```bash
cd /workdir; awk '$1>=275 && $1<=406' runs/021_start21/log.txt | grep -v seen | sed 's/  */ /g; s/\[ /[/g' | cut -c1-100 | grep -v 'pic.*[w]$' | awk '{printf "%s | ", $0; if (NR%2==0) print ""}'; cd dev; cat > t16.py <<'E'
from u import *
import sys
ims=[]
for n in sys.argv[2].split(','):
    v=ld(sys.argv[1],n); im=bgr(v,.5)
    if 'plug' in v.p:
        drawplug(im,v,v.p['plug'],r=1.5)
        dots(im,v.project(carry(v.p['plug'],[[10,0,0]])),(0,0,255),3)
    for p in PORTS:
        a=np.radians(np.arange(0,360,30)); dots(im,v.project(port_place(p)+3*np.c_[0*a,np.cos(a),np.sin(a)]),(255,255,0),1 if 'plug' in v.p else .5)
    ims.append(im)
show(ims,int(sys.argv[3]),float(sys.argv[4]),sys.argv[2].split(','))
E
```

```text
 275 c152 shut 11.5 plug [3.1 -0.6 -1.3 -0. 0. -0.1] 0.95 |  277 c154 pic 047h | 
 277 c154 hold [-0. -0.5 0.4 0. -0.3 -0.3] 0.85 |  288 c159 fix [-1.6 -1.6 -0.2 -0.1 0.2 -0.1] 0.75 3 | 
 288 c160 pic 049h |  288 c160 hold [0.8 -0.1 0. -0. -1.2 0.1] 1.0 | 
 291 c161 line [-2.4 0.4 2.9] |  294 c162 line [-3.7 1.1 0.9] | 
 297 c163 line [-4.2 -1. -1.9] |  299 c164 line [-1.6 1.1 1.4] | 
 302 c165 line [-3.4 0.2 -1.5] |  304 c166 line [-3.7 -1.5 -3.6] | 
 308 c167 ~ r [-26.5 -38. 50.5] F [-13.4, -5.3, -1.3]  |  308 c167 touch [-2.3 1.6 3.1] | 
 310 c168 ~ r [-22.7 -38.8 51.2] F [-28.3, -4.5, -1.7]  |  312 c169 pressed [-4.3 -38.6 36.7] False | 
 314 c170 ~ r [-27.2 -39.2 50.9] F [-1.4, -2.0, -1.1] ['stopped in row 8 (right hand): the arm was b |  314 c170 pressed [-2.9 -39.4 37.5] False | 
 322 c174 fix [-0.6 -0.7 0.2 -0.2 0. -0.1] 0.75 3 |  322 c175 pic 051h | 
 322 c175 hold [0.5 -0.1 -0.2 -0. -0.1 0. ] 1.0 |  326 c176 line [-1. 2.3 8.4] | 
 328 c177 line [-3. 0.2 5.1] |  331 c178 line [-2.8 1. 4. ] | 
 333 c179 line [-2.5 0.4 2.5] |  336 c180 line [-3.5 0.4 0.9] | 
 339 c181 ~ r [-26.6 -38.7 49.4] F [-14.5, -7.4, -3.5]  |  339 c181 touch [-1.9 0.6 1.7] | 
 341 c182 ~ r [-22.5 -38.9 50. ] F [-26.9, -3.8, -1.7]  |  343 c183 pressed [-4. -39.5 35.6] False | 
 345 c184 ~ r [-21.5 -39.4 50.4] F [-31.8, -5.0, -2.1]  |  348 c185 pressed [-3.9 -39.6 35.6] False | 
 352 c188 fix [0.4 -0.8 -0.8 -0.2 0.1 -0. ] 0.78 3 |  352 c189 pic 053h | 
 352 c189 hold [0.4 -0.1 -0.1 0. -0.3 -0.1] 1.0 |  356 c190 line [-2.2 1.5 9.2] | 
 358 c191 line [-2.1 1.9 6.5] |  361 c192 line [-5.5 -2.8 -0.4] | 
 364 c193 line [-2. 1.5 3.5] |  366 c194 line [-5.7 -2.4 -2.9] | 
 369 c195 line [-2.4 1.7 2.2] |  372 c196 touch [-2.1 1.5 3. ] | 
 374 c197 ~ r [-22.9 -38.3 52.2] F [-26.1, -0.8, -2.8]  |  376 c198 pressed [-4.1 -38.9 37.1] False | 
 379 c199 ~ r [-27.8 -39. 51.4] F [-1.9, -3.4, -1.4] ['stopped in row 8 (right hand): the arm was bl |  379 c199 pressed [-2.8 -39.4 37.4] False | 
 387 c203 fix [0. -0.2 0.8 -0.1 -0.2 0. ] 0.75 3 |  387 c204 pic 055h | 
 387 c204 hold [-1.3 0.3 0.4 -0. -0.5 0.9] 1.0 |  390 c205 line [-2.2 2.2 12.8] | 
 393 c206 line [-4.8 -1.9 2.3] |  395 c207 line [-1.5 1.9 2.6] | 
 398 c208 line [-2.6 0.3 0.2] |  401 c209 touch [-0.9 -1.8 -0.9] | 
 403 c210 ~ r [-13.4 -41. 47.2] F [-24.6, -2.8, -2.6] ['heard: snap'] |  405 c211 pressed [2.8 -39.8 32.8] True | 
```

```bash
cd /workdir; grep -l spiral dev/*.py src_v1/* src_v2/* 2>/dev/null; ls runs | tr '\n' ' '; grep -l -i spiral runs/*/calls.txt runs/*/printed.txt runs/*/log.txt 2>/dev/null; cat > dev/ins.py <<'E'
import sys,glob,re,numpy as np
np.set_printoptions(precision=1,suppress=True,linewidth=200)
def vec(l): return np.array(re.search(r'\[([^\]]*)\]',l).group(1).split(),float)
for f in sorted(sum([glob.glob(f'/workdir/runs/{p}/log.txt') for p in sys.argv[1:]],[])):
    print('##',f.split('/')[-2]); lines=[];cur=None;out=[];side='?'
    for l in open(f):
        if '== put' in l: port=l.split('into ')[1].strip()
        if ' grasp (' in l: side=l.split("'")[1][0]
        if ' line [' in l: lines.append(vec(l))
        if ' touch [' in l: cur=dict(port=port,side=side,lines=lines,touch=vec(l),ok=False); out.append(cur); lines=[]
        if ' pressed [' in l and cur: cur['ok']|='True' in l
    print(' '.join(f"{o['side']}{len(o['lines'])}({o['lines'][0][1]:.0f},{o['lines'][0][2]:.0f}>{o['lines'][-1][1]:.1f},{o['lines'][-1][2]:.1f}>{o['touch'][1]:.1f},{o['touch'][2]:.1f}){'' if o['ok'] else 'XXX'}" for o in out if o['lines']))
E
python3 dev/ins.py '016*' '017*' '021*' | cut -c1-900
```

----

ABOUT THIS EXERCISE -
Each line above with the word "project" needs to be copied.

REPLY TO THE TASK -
        dots(im,v.project(carry(v.p['plug'],[[10,0,0]])),(0,0,255),3)
        a=np.radians(np.arange(0,360,30)); dots(im,v.project(port_place(p)+3*np.c_[0*a,np.cos(a),np.sin(a)]),(255,255,0),1 if 'plug' in v.p else .5)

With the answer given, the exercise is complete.